Another friend started chemo last week. The evening before she began the dreaded beginning, she went for a walk by the river and a pit bull walked up to her and bit her hand. Bloody bite marks. The next day her oncologist looked at the bite and decided it was still ok for her to start chemotherapy, so she did.

QUOTES FROM AN ARTICLE I READ:
I read an article that was written in The New York Times on January 4th 2014 called: "Why Everyone Seems to Have Cancer" By GEORGE JOHNSON.
A few friends sent it to me to read. 

Here is a quote from this article in a section that talks about heart disease versus cancer, as killers:

"But there are reasons to believe that cancer will remain the most resistant. It is not so much a disease as a phenomenon, the result of a basic evolutionary compromise. As a body lives and grows, its cells are constantly dividing, copying their DNA — this vast genetic library — and bequeathing it to the daughter cells. They in turn pass it to their own progeny: copies of copies of copies. Along the way, errors inevitably occur. Some are caused by carcinogens but most are random misprints."
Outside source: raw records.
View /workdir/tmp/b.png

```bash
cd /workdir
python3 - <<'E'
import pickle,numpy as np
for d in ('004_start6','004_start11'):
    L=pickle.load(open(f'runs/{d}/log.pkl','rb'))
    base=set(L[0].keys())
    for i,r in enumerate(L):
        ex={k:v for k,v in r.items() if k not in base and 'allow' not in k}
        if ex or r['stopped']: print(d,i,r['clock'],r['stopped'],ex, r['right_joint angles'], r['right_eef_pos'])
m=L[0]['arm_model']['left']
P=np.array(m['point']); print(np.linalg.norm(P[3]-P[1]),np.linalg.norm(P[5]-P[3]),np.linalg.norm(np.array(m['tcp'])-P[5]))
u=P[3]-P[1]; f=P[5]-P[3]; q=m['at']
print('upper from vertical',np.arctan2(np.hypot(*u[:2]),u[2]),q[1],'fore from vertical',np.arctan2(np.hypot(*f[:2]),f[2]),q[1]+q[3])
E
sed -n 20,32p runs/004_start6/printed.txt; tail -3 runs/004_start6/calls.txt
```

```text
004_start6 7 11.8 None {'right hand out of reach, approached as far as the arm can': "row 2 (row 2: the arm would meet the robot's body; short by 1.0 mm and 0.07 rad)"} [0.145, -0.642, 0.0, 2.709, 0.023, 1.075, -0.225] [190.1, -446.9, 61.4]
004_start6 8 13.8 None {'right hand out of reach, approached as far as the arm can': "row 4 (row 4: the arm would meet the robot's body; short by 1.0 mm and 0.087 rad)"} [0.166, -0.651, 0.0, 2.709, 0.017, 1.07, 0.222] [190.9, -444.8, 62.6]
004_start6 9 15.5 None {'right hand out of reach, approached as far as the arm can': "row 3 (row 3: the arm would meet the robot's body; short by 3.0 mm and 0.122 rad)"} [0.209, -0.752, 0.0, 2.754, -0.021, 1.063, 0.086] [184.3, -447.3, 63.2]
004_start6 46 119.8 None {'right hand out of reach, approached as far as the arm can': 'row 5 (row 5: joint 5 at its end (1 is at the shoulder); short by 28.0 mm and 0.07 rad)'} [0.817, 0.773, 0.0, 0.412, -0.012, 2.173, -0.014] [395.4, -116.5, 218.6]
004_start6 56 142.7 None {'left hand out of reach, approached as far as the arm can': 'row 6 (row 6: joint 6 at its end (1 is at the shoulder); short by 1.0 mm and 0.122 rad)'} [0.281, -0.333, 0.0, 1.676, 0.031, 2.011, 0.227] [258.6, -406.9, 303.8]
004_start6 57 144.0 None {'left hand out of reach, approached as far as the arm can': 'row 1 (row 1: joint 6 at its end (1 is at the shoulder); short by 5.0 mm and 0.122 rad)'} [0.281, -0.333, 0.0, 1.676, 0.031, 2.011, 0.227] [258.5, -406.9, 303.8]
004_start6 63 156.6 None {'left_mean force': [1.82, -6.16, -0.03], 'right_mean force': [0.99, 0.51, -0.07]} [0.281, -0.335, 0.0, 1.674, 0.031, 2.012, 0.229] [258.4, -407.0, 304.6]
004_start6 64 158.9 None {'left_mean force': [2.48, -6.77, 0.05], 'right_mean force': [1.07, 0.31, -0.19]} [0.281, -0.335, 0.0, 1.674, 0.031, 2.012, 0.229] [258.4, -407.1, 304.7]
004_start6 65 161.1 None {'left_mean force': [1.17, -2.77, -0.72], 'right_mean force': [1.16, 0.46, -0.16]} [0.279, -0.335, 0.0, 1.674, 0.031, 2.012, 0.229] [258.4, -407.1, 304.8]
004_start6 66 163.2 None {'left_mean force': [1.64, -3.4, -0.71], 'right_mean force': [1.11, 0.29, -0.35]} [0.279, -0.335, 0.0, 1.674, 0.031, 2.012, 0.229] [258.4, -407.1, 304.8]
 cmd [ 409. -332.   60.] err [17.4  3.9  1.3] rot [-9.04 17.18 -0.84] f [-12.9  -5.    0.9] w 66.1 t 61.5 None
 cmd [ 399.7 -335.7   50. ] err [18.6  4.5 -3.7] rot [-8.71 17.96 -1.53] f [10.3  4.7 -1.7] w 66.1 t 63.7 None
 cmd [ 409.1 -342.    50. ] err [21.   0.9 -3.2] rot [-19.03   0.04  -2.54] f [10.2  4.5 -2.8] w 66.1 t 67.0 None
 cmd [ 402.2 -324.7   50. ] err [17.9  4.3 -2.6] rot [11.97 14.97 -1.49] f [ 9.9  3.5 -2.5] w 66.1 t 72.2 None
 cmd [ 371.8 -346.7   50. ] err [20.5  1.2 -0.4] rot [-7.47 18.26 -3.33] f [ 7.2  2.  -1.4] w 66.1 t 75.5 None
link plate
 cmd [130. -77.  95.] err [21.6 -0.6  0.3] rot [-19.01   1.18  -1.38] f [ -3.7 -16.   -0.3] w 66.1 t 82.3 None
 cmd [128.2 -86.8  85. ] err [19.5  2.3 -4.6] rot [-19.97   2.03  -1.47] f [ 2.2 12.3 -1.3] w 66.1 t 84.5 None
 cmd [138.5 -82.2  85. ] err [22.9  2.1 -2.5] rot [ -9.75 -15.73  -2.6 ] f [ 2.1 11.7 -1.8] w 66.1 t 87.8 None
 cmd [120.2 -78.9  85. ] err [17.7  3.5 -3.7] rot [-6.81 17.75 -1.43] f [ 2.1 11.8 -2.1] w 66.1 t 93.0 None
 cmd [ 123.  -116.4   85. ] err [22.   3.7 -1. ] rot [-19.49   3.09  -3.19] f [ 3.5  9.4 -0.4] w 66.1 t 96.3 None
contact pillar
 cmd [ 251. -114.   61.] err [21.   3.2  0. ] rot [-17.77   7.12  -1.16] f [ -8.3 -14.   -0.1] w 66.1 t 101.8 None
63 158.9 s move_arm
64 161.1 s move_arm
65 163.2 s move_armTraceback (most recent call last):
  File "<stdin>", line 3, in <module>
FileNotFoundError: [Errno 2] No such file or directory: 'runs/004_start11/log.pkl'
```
Here is the link if you woukd like to read the entire article:
http://mobile.nytimes.com/2014/01/05/sunday-review/why-everyone-seems-to-have-cancer.html

NUMBERS:
We got an itemized bill for (only) some of the recent treatments I have received. We have insurance that helps pay a lot of it. The treatments have varying costs - here are some of them:

Doxorubicin liposoma (Adriamycin), one syringe: $11,214.00
Taxotere, 1 MG - $5,762.00
Cyclophosphamide 100MG - $1,215.00
Doxorubicin: $495
Taxotere: $4,343.00
Aloxi, 25MCG: $440.00:
Neulasta 6MG: $5,662.00
Kytril 100MCG: $300.00
These are a few from the three single spaced pages. Most of these will be six time drugs. I do not know why the same item sometimes has different costs. I do not understand this bill, any of the charges, how our insurance works, why we have insurance, why others don't, what insurance is, my cancer doctor's accounting philosophy, my doctor's philosophy, cancer drugs, dividing cells, cancer, health insurance, our culture's interpretation of ethics and health, life, or death.